Il n'y avait qu'un assassin, des lumières et l'ombre.

On lui disait que la nuit portait conseil. Et pourtant, il ne savait toujours pas quoi faire. Comment réagir à la menace qui planait sur lui ?

Un bruissement dans un arbre déchira l'air. Une arrivée déchira la nuit calme.

Le chat leva la tête. Était-ce bien elle ?

Cervelle de souris, bien sûr que c'est elle !

En effet, une chatte apparut au-dessus du matou. Il tressaillit, immobile. Elle sourit, carnassière.

– Tu viens me tuer, Lys. Je le sais. Tu viens me tuer parce que j'ai tué ta sœur.

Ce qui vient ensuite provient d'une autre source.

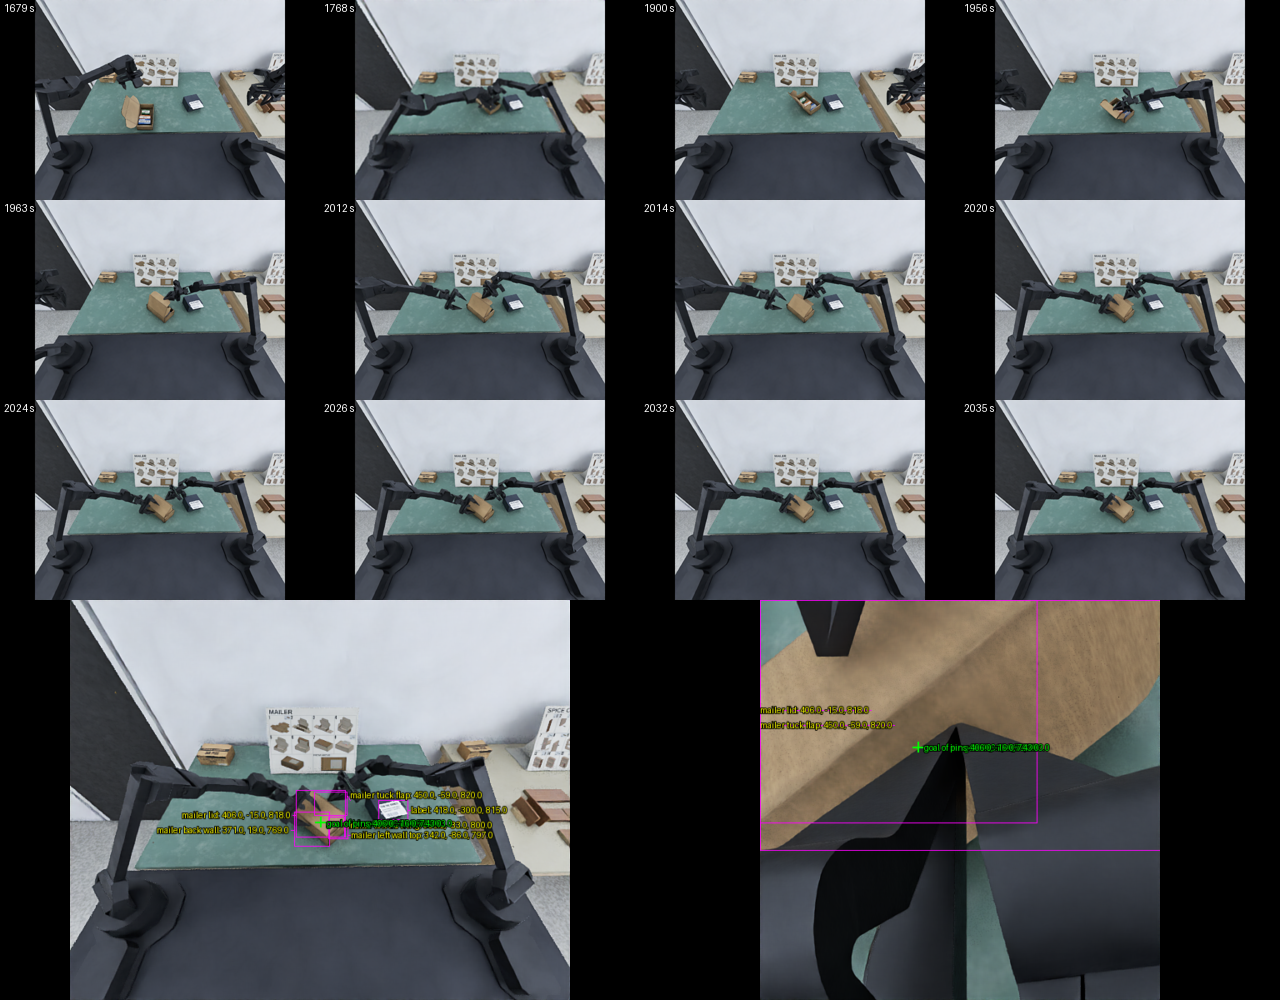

La dénommée Lys ne bougea pas. Son sourire, toute son attitude était trompeuse. Au fond d'elle même, elle tremblait. Tenir debout sur cette branche devenait peu à peu un exploit, à mesure que la peur la gagnait.

Elle ne répondit pas.
Il ne bougea pas.

– Qu'attends-tu ? Je suis là, je suis à toi. Qu'attends-tu ?

Sa voix restait calme. Mais ses yeux dévoilaient tout. Ses yeux révélaient son âme, ses pensées, ses sentiments. Seuls ses yeux ne mentaient pas. Ils luisaient de colère, de honte, de regret. Non, il n'avait pas peur. Il attendait ce moment. Il savait qu'il finirait ainsi. Son clan ne voulait plus de lui. Ils étaient partis. Sa compagne le rejetait, le reniait.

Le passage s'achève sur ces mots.